1985 Cincinnati Reds season

1 01 2011

Since 1980, the majority stake in the Reds had been held by William and James Williams. The Williams brothers sat on the Board of the Western & Southern Life Insurance Company, which was founded by their father. They were part of the founding group of the Bengals franchise, and had held a stake in the Reds since 1966.

In December 1984, local auto dealership owner Marge Schott purchased the majority interest in the team from the Williams brothers, and became the team’s CEO in 1985. This started one of the strangest ownership tenures in Reds’ history (or any team’s for that matter).

On the field, 1985 was a bit of a revival period for the Reds. After 3 seasons of finishing at or near last place, hometown hero Pete Rose returned in 1984 as player-manager and managed his first full season in 1985. Rose helped to turn the club’s culture around, as the Reds went 89-72 to finish 2nd in the NL West to the Los Angeles Dodgers.

The Reds had a deep offense with one standout. Former MVP Dave Parker led the National League with 42 doubles and 125 RBI, while also hitting 34 home runs. Parker finished 2nd in the MVP voting that year, and he and Rose both made the NL All-Star team. Parker participated and won the first Home Run Derby on the day before the All-Star game. He won the individual title by smashing 6 homers to outdistance five others who hit 4 each. Rose’s Big Red Machine teammates Dave Concepcion and Tony Perez had good years; Perez batted .328 off the bench, and Concepcion had his 2,000th hit during the campaign.

Pitching carried the day for the team.
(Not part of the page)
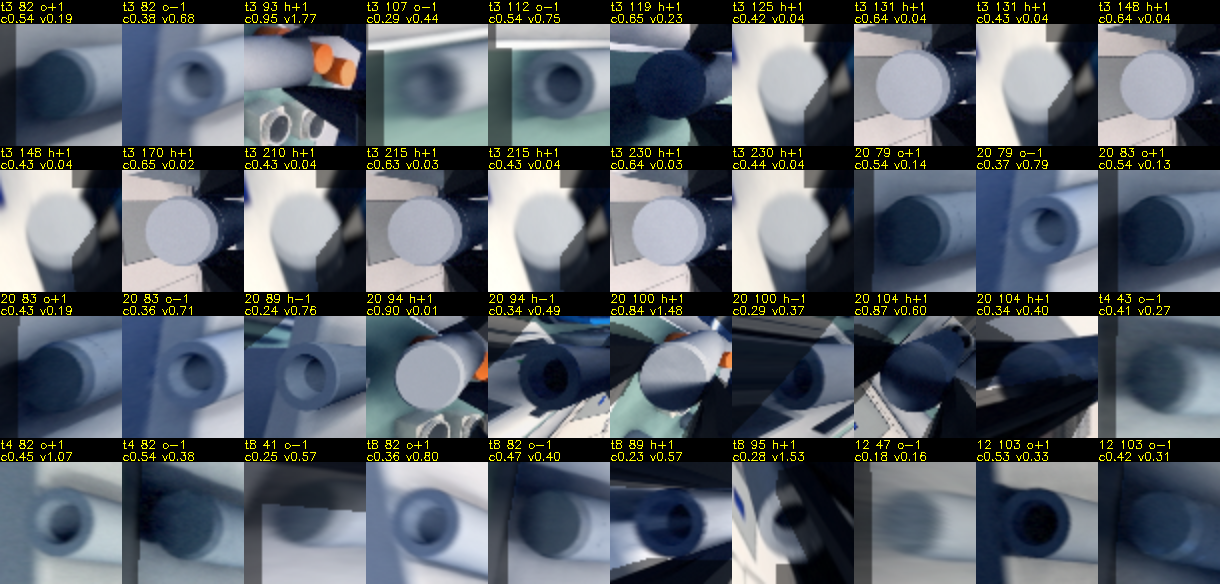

Tom Browning was the first pitcher since 1954 to win 20 games as a rookie; he is still the most recent player to accomplish this feat. He finished 2nd in the Rookie of the Year voting to Vince Coleman – Coleman was a unanimous selection, while Browning received every single 2nd place vote. Ted Power (2.70 ERA, 27 SV) and 2nd year pitcher John Franco (12-3, 2.18, 12 SV), anchored an outstanding bullpen.

However, the biggest story of the year was Rose’s pursuit of the all-time hits record. Coming into the season, Rose had 4,097 hits, just 96 short of Ty Cobb’s record. Cobb had held the record for 62 years (he passed Cap Anson in 1923). In September, the record was within sight. On September 8th at Wrigley Field, Rose had 2 singles to tie Cobb’s career record of 4,191 hits.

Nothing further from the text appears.